Thank you for your answer first.

I have understood what you say about atom state after measurement, but if I do not care these atoms, and measure the unabsorbed photons, what will happen? For simplicity, I suggest 1 photon impinge on 1 atom, and cross section is large enough so that this atom is excited by photon, and exactly excited into the superposition state above. Then sensor after sample cell measures these unabsorbed photons, how many photons will be detected? I guess half chance to get 0, and half chance to get 1. Does it means that during flight from atom to sensor, the light field is a superpostion state of 0 photon and 1 photon?

Thank you very much.

Timo
#4
Aug1-14, 03:21 AM
P: 324
Must photons be absorbed or emitted one by one?

Assume a picture where there are three distinct time regimes: An incoming photon before interaction with an atom, a time after the interaction but before measurement, and a time after measurement. After the interaction, the system indeed is in a state that can be called a superposition of the photon being absorbed and the photon not being absorbed. The crucial point that is referred to by statements like "atoms can only absorb photons as a whole" is that no addend in the superposition represents a state with a partially-absorbed photon. And, more importantly but also a bit more technical, that the overlap between your superposition state and a state with a half-absorbed photon is zero.

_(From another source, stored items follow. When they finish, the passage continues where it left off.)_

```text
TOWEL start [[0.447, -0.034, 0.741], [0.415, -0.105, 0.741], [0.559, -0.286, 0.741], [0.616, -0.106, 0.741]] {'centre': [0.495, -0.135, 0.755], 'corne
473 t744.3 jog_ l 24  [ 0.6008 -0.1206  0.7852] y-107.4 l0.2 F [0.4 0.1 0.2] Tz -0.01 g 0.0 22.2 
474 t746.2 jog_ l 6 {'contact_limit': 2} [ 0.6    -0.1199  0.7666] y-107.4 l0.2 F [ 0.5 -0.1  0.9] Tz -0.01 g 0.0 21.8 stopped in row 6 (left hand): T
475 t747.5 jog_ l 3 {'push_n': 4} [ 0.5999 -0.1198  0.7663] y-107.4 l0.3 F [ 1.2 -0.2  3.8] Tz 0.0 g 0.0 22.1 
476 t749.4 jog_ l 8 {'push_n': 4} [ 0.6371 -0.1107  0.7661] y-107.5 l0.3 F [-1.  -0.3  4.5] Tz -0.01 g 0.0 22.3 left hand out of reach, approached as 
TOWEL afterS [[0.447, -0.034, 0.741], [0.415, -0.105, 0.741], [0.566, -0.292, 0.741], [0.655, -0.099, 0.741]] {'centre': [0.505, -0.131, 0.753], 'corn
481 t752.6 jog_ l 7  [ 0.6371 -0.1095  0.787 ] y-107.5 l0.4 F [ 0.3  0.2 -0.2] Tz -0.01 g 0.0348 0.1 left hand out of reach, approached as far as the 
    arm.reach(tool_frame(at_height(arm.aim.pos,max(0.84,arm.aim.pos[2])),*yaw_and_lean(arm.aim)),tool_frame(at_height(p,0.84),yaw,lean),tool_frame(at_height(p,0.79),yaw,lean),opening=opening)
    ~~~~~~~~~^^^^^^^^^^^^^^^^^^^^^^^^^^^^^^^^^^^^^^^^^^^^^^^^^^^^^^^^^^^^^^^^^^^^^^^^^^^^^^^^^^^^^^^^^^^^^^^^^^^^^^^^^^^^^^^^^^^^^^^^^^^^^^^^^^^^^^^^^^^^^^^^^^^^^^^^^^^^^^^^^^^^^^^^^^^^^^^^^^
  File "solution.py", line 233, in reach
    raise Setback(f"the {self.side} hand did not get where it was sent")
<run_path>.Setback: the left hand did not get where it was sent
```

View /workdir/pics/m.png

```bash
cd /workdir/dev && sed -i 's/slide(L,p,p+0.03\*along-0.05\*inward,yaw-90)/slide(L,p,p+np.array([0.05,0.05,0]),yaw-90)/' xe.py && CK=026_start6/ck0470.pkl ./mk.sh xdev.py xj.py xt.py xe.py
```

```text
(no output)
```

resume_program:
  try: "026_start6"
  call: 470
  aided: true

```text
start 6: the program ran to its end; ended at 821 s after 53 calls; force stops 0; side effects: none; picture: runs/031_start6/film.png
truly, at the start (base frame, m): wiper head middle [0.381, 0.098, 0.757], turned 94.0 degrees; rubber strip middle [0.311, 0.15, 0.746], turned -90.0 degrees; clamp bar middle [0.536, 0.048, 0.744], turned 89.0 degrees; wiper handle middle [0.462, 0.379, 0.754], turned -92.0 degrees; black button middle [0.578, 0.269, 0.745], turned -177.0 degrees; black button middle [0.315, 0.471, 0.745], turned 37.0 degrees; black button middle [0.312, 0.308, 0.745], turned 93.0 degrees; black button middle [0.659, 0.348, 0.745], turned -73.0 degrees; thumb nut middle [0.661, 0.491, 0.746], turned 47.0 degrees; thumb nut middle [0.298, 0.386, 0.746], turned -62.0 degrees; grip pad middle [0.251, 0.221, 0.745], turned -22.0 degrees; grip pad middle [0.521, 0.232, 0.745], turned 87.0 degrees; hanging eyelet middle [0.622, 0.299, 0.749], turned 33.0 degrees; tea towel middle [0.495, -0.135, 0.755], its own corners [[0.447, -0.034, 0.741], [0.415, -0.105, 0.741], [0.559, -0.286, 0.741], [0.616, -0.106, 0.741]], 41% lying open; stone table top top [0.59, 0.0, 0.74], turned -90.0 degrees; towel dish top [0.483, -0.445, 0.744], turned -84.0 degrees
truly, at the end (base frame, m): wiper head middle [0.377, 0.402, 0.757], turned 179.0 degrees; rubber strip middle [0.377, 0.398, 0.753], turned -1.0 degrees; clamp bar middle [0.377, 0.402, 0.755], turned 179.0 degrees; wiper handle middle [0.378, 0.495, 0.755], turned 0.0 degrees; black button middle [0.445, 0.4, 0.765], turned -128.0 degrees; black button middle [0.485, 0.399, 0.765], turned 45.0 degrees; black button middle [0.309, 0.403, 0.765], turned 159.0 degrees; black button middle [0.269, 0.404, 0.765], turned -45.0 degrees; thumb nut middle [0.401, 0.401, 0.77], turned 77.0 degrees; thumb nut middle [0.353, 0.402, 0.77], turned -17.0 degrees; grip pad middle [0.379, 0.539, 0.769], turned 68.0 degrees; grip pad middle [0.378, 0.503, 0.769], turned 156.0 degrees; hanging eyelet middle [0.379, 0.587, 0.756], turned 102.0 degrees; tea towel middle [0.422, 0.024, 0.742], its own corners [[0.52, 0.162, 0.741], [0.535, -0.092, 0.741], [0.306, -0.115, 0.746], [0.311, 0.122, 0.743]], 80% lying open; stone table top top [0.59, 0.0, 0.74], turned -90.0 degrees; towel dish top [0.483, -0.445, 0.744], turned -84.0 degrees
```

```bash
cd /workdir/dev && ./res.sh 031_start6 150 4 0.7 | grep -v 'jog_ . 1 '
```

Pseudo-mathematically: Assume fully-absorbed state, half-absorbed state and non-absorbed state were three orthogonal states |0>, |0.5>, |1>, respectively. Then, <0.5| (A |0> + B |1> ) = 0. Note that |0.5> would probably be a photon with half the original energy, in which case <0|0.5>=0 and <1|0.5> can be justified.
xxfzero
#5
Aug13-14, 03:22 PM
P: 4
Quote Quote by Timo View Post
Assume a picture where there are three distinct time regimes: An incoming photon before interaction with an atom, a time after the interaction but before measurement, and a time after measurement. After the interaction, the system indeed is in a state that can be called a superposition of the photon being absorbed and the photon not being absorbed. The crucial point that is referred to by statements like "atoms can only absorb photons as a whole" is that no addend in the superposition represents a state with a partially-absorbed photon. And, more importantly but also a bit more technical, that the overlap between your superposition state and a state with a half-absorbed photon is zero.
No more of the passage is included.